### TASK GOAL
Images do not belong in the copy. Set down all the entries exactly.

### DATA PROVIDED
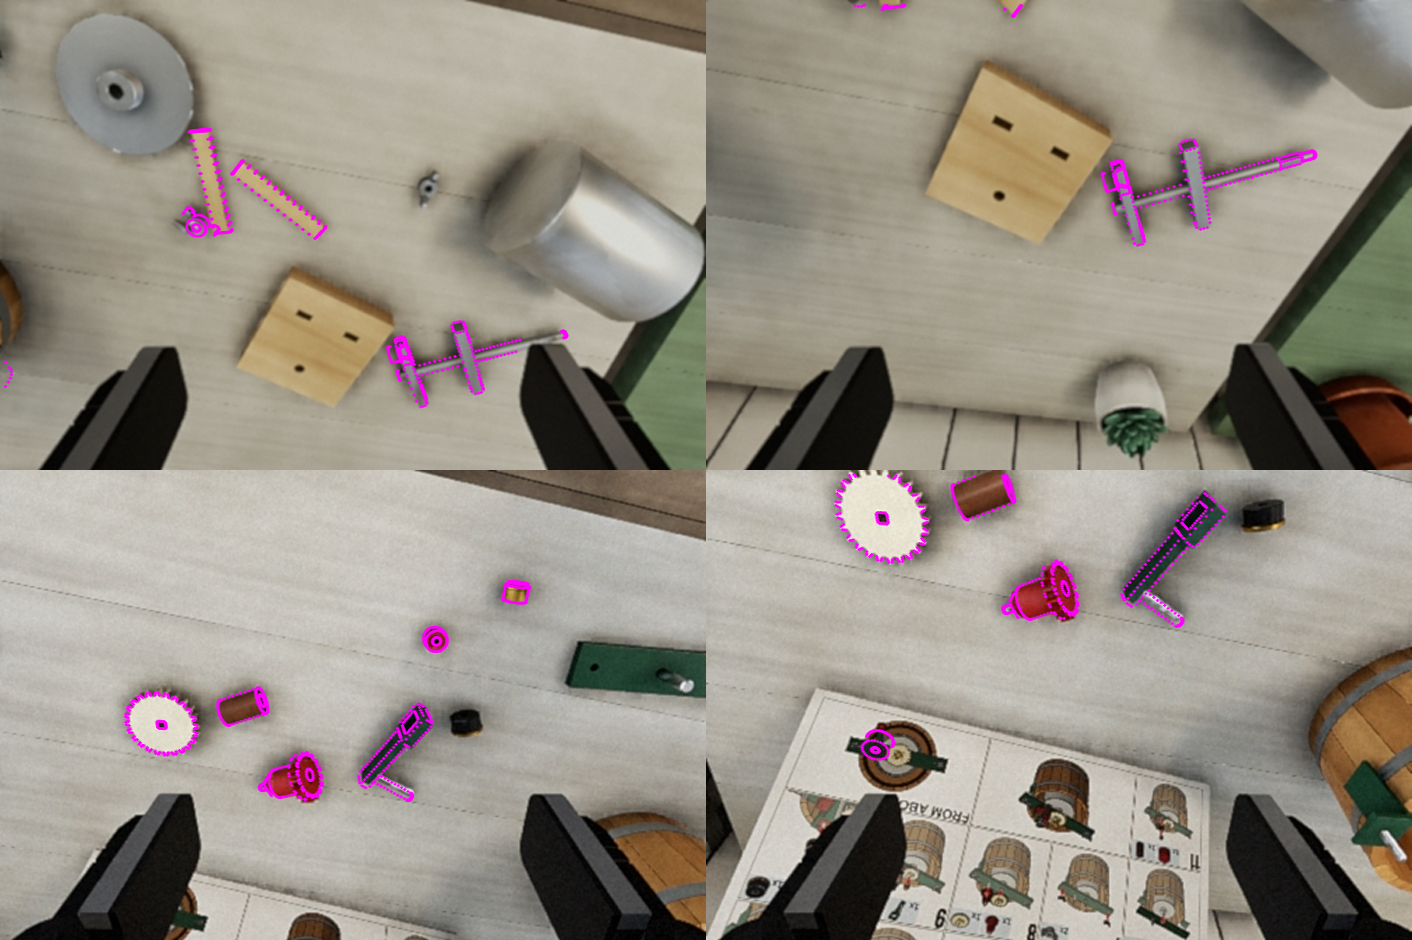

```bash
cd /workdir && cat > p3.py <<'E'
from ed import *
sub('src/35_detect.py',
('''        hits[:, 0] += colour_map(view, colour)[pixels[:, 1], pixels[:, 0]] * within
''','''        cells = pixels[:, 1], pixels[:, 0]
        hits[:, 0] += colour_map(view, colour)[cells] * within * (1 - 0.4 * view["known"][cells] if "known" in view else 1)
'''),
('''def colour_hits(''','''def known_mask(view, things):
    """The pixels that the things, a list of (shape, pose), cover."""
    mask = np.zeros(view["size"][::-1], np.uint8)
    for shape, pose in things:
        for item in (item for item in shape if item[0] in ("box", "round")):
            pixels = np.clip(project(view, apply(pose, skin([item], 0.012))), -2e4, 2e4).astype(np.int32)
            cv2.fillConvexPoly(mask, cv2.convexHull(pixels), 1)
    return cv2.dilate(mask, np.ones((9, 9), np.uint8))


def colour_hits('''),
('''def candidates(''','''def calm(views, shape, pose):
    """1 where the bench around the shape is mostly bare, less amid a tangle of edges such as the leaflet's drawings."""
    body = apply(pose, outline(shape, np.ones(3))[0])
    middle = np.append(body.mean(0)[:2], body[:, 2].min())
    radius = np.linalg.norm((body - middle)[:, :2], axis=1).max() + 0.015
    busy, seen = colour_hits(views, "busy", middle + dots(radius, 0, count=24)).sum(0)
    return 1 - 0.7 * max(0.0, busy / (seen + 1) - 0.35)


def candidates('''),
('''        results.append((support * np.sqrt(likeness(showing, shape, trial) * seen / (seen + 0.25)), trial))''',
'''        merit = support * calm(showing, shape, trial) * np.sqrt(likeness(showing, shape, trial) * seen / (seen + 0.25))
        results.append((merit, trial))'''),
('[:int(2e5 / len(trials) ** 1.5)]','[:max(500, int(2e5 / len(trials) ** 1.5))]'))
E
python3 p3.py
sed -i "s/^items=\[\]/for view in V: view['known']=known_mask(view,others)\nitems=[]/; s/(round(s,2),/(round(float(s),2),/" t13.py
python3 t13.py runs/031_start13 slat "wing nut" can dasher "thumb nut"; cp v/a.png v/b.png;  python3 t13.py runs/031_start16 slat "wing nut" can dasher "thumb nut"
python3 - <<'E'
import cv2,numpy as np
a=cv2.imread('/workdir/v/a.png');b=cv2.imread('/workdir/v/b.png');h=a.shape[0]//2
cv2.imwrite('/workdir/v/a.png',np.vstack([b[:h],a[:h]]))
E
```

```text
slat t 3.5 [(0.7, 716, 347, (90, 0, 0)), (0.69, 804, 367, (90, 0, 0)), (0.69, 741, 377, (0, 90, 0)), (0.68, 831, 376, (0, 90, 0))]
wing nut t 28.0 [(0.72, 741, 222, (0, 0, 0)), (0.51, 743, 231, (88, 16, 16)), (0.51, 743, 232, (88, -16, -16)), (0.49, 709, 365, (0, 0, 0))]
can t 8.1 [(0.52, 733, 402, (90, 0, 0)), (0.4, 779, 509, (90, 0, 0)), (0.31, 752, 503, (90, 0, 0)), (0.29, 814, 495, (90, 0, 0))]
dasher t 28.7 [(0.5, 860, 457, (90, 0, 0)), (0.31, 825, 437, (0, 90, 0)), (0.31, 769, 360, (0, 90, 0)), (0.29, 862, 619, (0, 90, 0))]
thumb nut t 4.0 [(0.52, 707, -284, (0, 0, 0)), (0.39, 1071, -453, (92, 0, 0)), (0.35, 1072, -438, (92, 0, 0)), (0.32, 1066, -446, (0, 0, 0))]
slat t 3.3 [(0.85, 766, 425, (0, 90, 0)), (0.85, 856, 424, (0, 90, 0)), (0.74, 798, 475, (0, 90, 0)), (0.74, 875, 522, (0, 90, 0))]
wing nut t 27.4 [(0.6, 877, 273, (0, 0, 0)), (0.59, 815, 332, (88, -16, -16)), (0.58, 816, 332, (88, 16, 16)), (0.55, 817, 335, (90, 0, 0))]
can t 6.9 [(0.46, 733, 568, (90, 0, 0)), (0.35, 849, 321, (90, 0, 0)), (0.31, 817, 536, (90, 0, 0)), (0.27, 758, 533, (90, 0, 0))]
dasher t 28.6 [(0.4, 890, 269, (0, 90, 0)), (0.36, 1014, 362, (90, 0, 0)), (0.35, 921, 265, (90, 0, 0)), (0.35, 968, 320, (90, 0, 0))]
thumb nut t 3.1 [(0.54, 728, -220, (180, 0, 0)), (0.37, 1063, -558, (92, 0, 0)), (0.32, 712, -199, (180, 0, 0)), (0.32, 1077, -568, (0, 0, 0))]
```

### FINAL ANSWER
```bash
cd /workdir && cat > p3.py <<'E'
from ed import *
sub('src/35_detect.py',
('''        hits[:, 0] += colour_map(view, colour)[pixels[:, 1], pixels[:, 0]] * within
''','''        cells = pixels[:, 1], pixels[:, 0]
        hits[:, 0] += colour_map(view, colour)[cells] * within * (1 - 0.4 * view["known"][cells] if "known" in view else 1)
'''),
('''def colour_hits(''','''def known_mask(view, things):
    """The pixels that the things, a list of (shape, pose), cover."""
    mask = np.zeros(view["size"][::-1], np.uint8)
    for shape, pose in things:
        for item in (item for item in shape if item[0] in ("box", "round")):
            pixels = np.clip(project(view, apply(pose, skin([item], 0.012))), -2e4, 2e4).astype(np.int32)
            cv2.fillConvexPoly(mask, cv2.convexHull(pixels), 1)
    return cv2.dilate(mask, np.ones((9, 9), np.uint8))


def colour_hits('''),
('''def candidates(''','''def calm(views, shape, pose):
    """1 where the bench around the shape is mostly bare, less amid a tangle of edges such as the leaflet's drawings."""
    body = apply(pose, outline(shape, np.ones(3))[0])
    middle = np.append(body.mean(0)[:2], body[:, 2].min())
    radius = np.linalg.norm((body - middle)[:, :2], axis=1).max() + 0.015
    busy, seen = colour_hits(views, "busy", middle + dots(radius, 0, count=24)).sum(0)
    return 1 - 0.7 * max(0.0, busy / (seen + 1) - 0.35)


def candidates('''),
('''        results.append((support * np.sqrt(likeness(showing, shape, trial) * seen / (seen + 0.25)), trial))''',
'''        merit = support * calm(showing, shape, trial) * np.sqrt(likeness(showing, shape, trial) * seen / (seen + 0.25))
        results.append((merit, trial))'''),
('[:int(2e5 / len(trials) ** 1.5)]','[:max(500, int(2e5 / len(trials) ** 1.5))]'))
E
python3 p3.py
sed -i "s/^items=\[\]/for view in V: view['known']=known_mask(view,others)\nitems=[]/; s/(round(s,2),/(round(float(s),2),/" t13.py
python3 t13.py runs/031_start13 slat "wing nut" can dasher "thumb nut"; cp v/a.png v/b.png;  python3 t13.py runs/031_start16 slat "wing nut" can dasher "thumb nut"
python3 - <<'E'
import cv2,numpy as np
a=cv2.imread('/workdir/v/a.png');b=cv2.imread('/workdir/v/b.png');h=a.shape[0]//2
cv2.imwrite('/workdir/v/a.png',np.vstack([b[:h],a[:h]]))
E
```

```text
slat t 3.5 [(0.7, 716, 347, (90, 0, 0)), (0.69, 804, 367, (90, 0, 0)), (0.69, 741, 377, (0, 90, 0)), (0.68, 831, 376, (0, 90, 0))]
wing nut t 28.0 [(0.72, 741, 222, (0, 0, 0)), (0.51, 743, 231, (88, 16, 16)), (0.51, 743, 232, (88, -16, -16)), (0.49, 709, 365, (0, 0, 0))]
can t 8.1 [(0.52, 733, 402, (90, 0, 0)), (0.4, 779, 509, (90, 0, 0)), (0.31, 752, 503, (90, 0, 0)), (0.29, 814, 495, (90, 0, 0))]
dasher t 28.7 [(0.5, 860, 457, (90, 0, 0)), (0.31, 825, 437, (0, 90, 0)), (0.31, 769, 360, (0, 90, 0)), (0.29, 862, 619, (0, 90, 0))]
thumb nut t 4.0 [(0.52, 707, -284, (0, 0, 0)), (0.39, 1071, -453, (92, 0, 0)), (0.35, 1072, -438, (92, 0, 0)), (0.32, 1066, -446, (0, 0, 0))]
slat t 3.3 [(0.85, 766, 425, (0, 90, 0)), (0.85, 856, 424, (0, 90, 0)), (0.74, 798, 475, (0, 90, 0)), (0.74, 875, 522, (0, 90, 0))]
wing nut t 27.4 [(0.6, 877, 273, (0, 0, 0)), (0.59, 815, 332, (88, -16, -16)), (0.58, 816, 332, (88, 16, 16)), (0.55, 817, 335, (90, 0, 0))]
can t 6.9 [(0.46, 733, 568, (90, 0, 0)), (0.35, 849, 321, (90, 0, 0)), (0.31, 817, 536, (90, 0, 0)), (0.27, 758, 533, (90, 0, 0))]
dasher t 28.6 [(0.4, 890, 269, (0, 90, 0)), (0.36, 1014, 362, (90, 0, 0)), (0.35, 921, 265, (90, 0, 0)), (0.35, 968, 320, (90, 0, 0))]
thumb nut t 3.1 [(0.54, 728, -220, (180, 0, 0)), (0.37, 1063, -558, (92, 0, 0)), (0.32, 712, -199, (180, 0, 0)), (0.32, 1077, -568, (0, 0, 0))]
```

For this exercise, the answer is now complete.